I ran into Clyde today...
Here it comes, thought Lucy.
I suggested that you and he come over to my house this Saturday. I met this luscious guy I want to show off to you.
Lucy then spun into the usual questions about the new beau, ignoring the invitation. Sally babbled and Lucy injected a few questions to fake interest. Eventually, Sally was silent and Lucy was wishing Sally ‘best of luck’ as she said her goodbye.
But wait! What about Saturday?
Sorry. I’d love to meet him, but this Saturday is out.
Well, when are you free?
After the exam, Sally. After the exam.
Both women cradled their receivers while knowing something was wrong. They had been friends since grammar school. They had always been at each other’s beck and call. But now Lucy was busy, for she was going to visit with her father again. Maybe talk out some of the problems, figuratively of course, she reminded herself.
Early Saturday morning there was a light drizzle, but by the time Lucy reached the cemetery, the sun was out and it was becoming a mild day.
Her high heels dug into the pebbles of the path, scratching the dark leather.
Will I ever learn?
she commented out loud as she reached down to remove her shoes.
She saw a dark form slide behind the mausoleum at her right. She wondered whether she was intruding upon someone’s meditation. Her stocking feet painfully made their way to her father. She shifted from the path to the earth and wished that she could pray. Instead she viewed her childhood as a silent kaleidoscope of forms, shapes, and colors.
Is he your daddy?
Lucy turned to her right and saw an elderly man bundled in black cloth. His eyes were a yellow-brown that seemed to glow. The face was gaunt and sharp, a network of lines flowing out from his beak of a nose. His lips were a pale purple, which barely moved as he spoke.
Is he your daddy?
Yes.
Daddy doesn’t like it down there.
His eyes lowered to look at the plot.
I don’t suppose anyone would.
The elderly man looked back at Lucy and smiled ever so slightly. His front teeth protruded in a gnarled array.
But your daddy’s lonely, child.
The cemetery was small and had no full-time caretaker. She was isolated with this mischievous elderly man.
If you don’t mind, I’ve come to be alone with thoughts of my father.
Oh! He thinks of you all the time. ‘My little LULU,’ he wails.

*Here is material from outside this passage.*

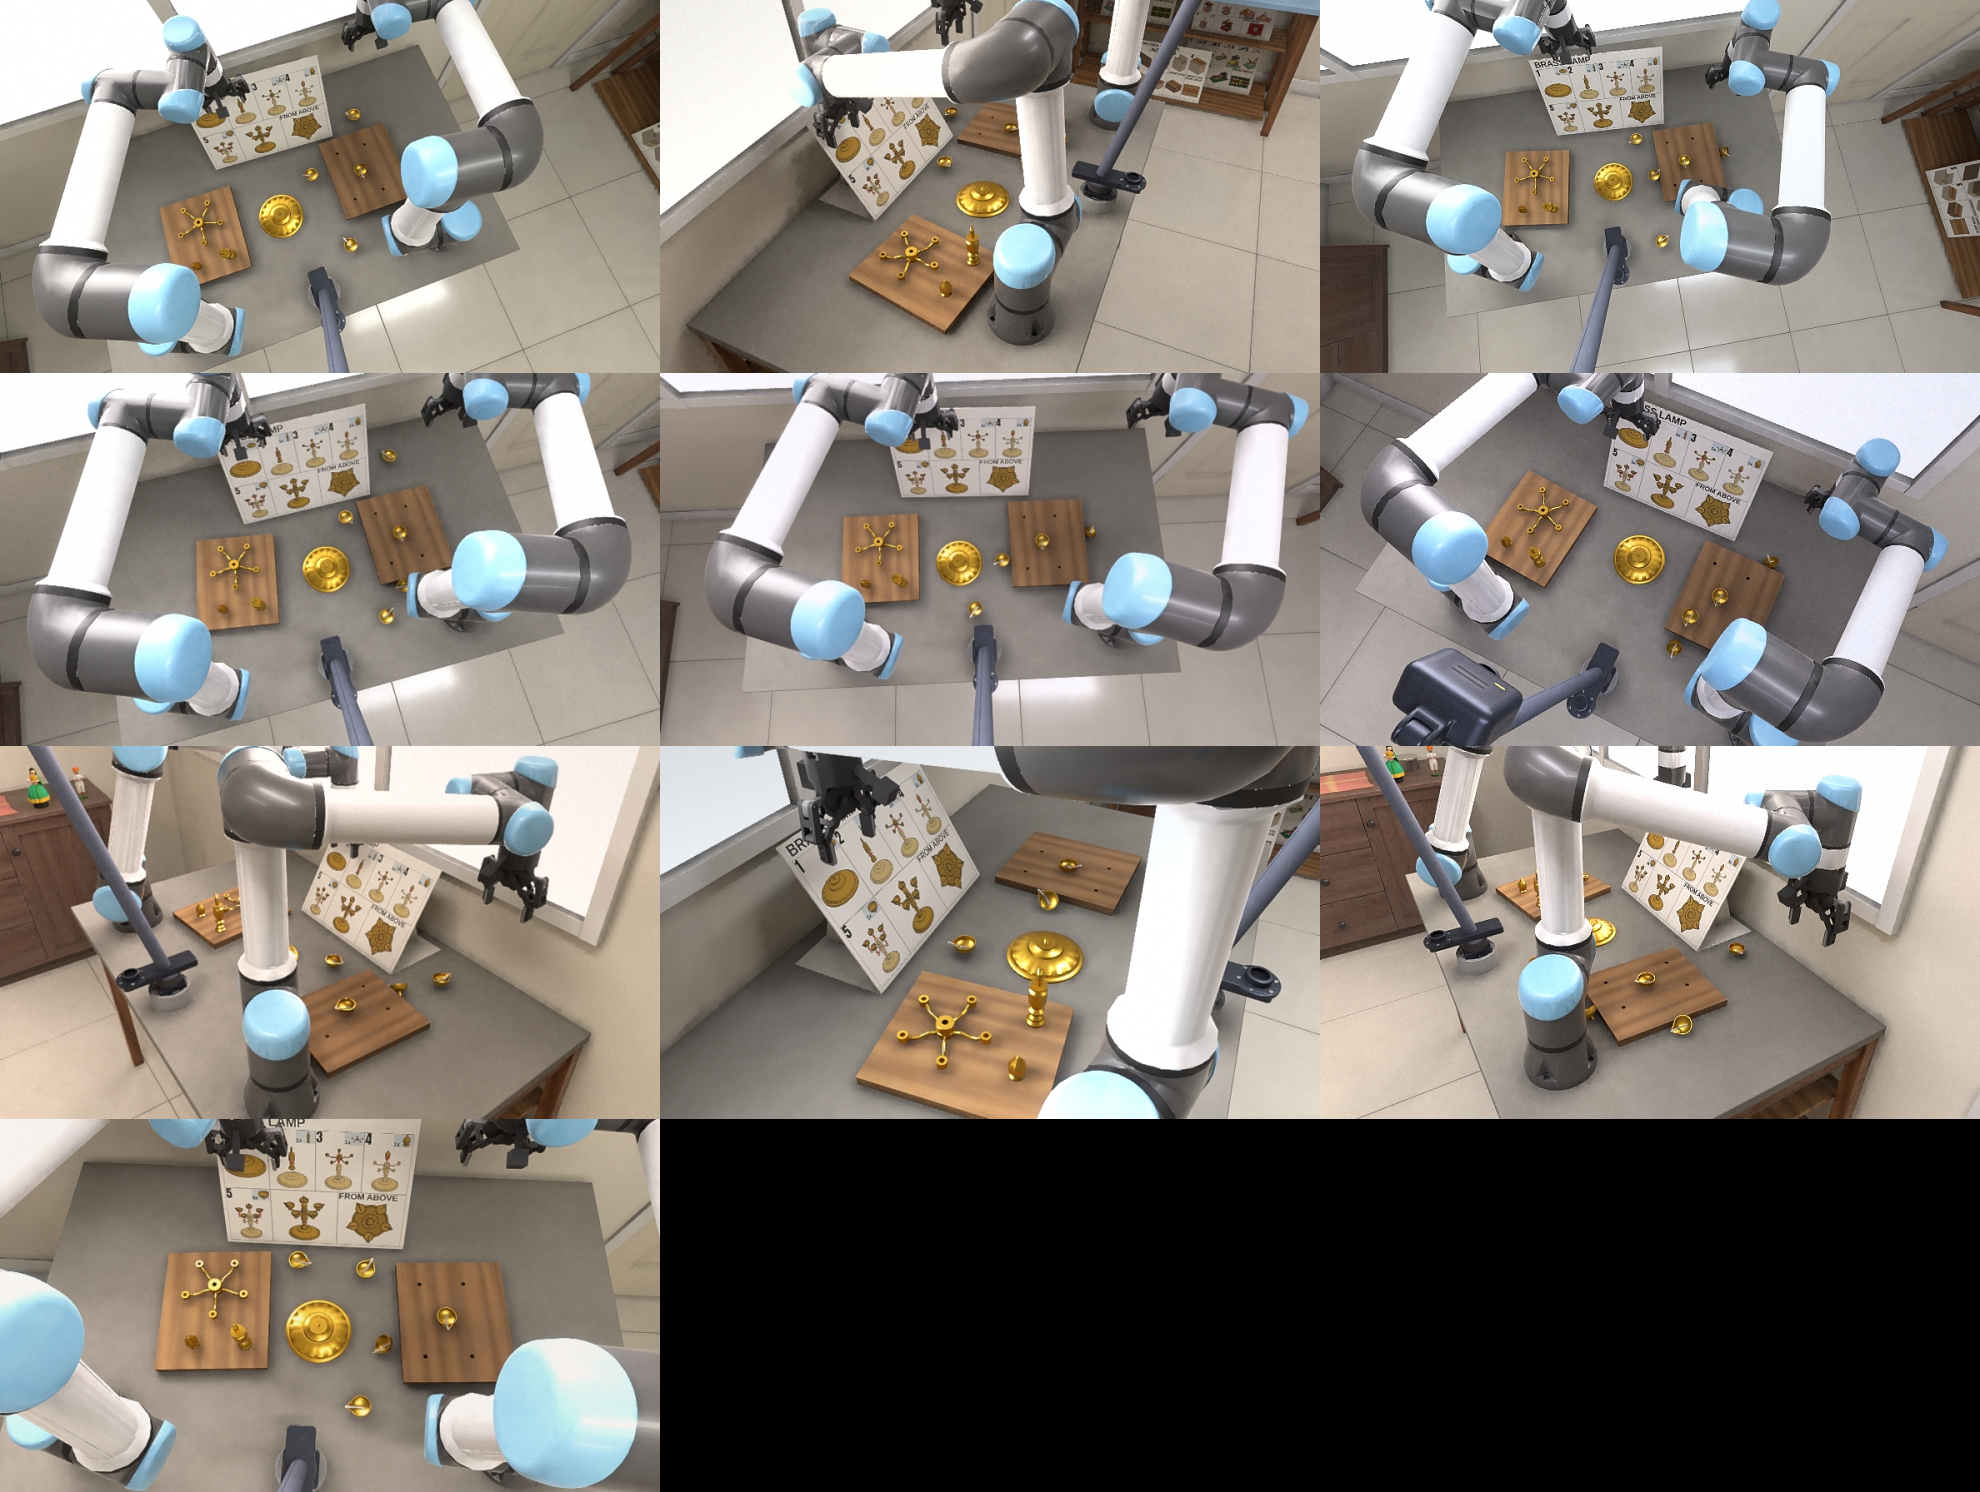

Her father had called her that when she was very young. But as an adult he had always used Lucy. How could this elderly man know her name? Had he been a friend of her father? Lucy just wanted whoever he was to go away and stop torturing her.
Please, I’m sorry if I disturbed you when I came in, but I would like to be alone right now.
Such a sweet child.
He reached for her face, and she saw his mottled hand with nails so long that they curved down toward his palm. A webbing connected the long, bony fingers, which froze in space as she backed away from him.
Talk to your daddy, child. And most of all listen.
Lucy ran around the black shape and toward the gates. Once inside her car she heaved out her sobs. Suddenly there was a scratching noise on the left side of her car. She brushed her tears away with the sleeve of her coat and then glared out at a tree branch, which was glancing the side of her car in time with the wind. Listen to what, she wondered as she turned on the ignition.
Two days later Lucy called into work sick so that she could go back to the cemetery. That elderly man can’t be there everyday, she insisted to herself.